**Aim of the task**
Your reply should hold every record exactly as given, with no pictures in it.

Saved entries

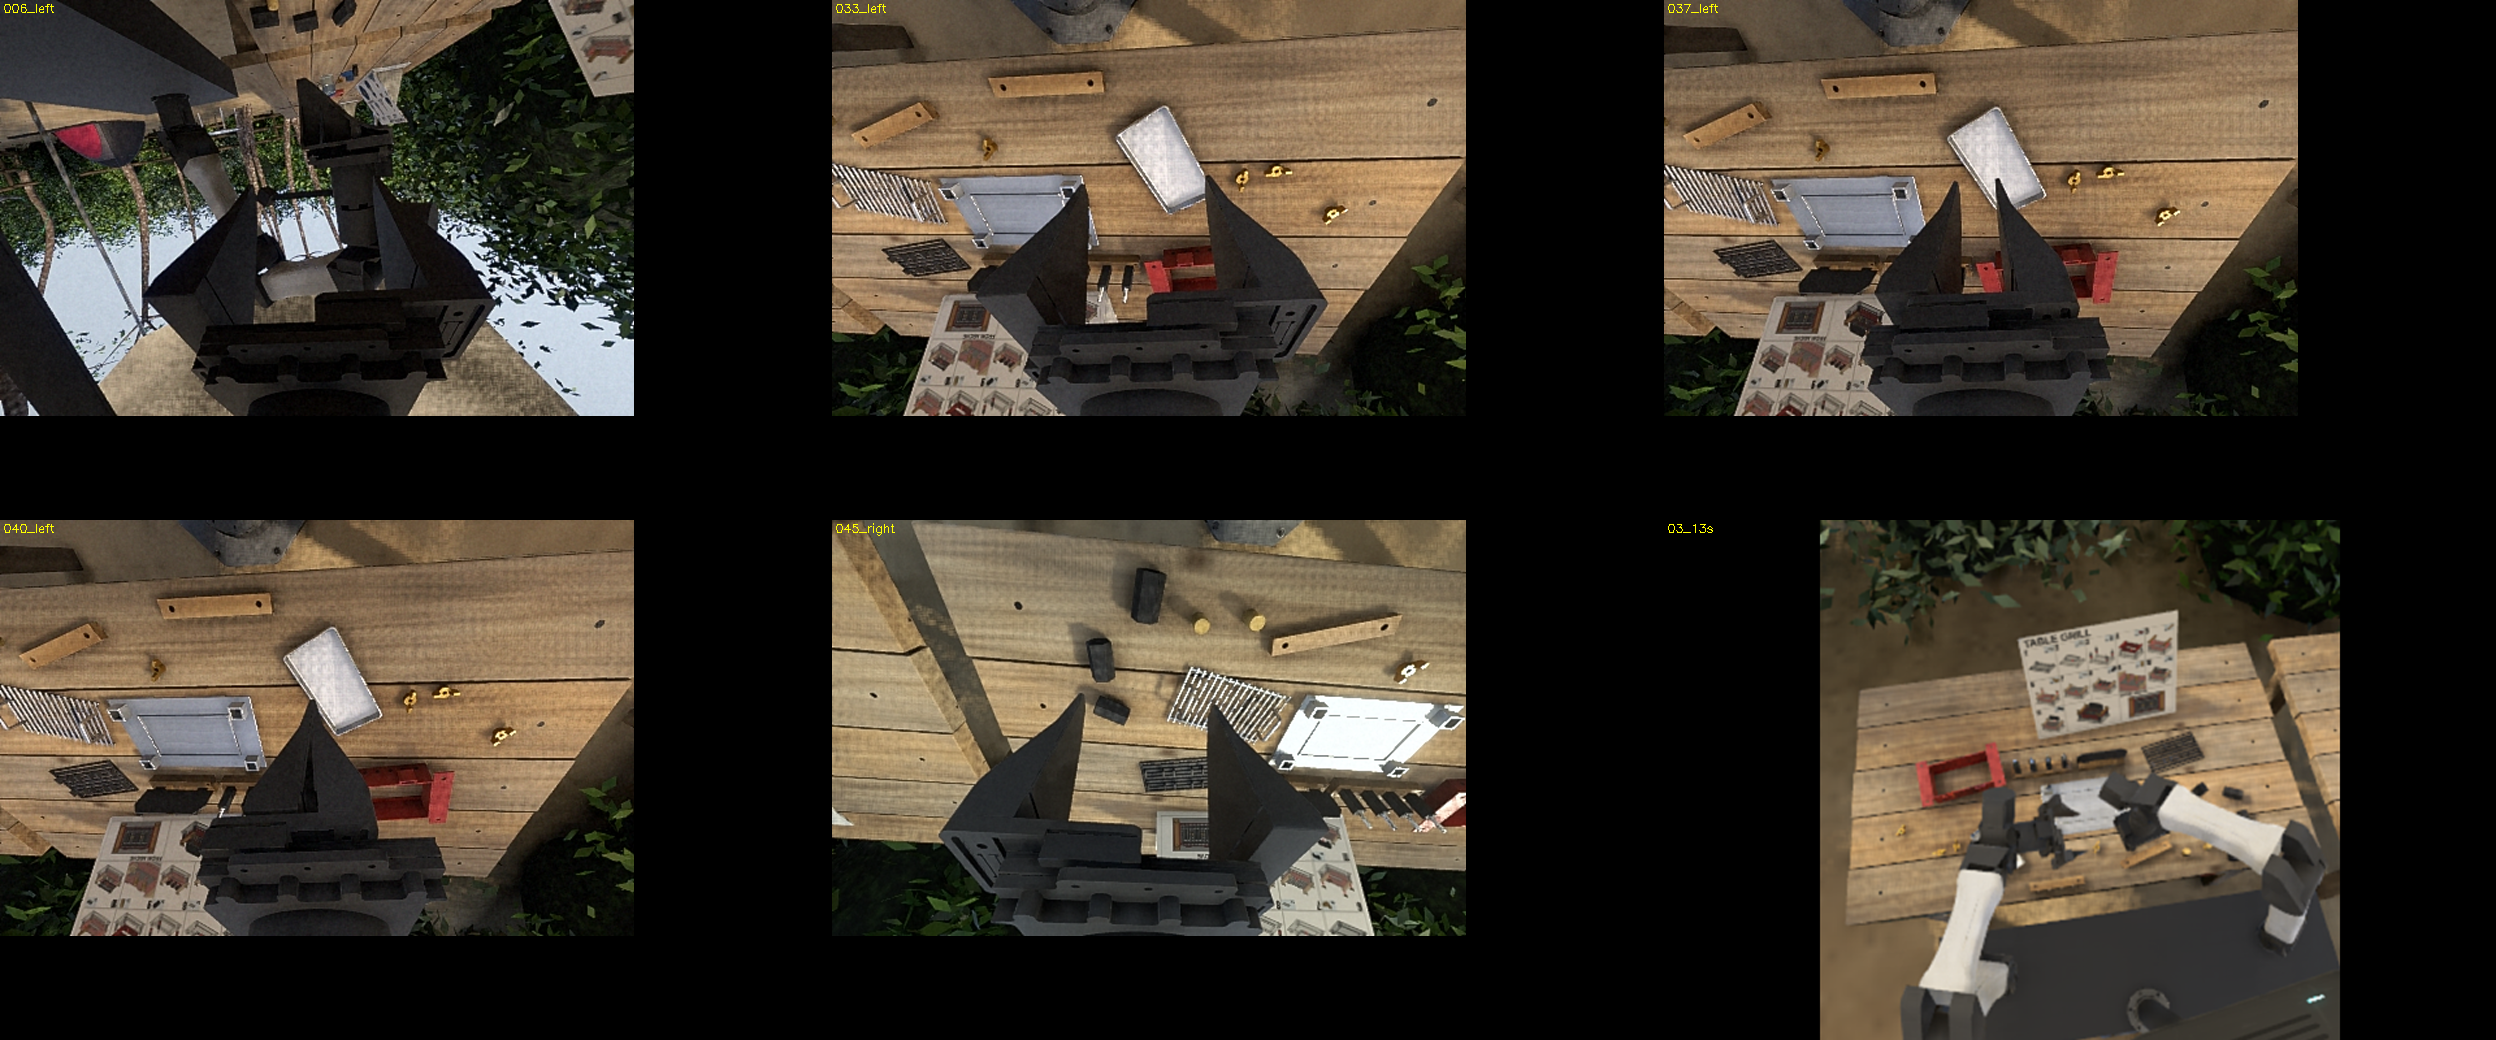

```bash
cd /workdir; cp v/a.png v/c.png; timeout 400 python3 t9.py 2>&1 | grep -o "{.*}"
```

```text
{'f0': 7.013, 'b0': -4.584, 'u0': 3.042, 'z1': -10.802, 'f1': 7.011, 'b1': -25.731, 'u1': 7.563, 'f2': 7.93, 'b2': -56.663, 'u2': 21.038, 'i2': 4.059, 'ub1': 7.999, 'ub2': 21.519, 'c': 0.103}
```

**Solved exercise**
```bash
cd /workdir; cp v/a.png v/c.png; timeout 400 python3 t9.py 2>&1 | grep -o "{.*}"
```

```text
{'f0': 7.013, 'b0': -4.584, 'u0': 3.042, 'z1': -10.802, 'f1': 7.011, 'b1': -25.731, 'u1': 7.563, 'f2': 7.93, 'b2': -56.663, 'u2': 21.038, 'i2': 4.059, 'ub1': 7.999, 'ub2': 21.519, 'c': 0.103}
```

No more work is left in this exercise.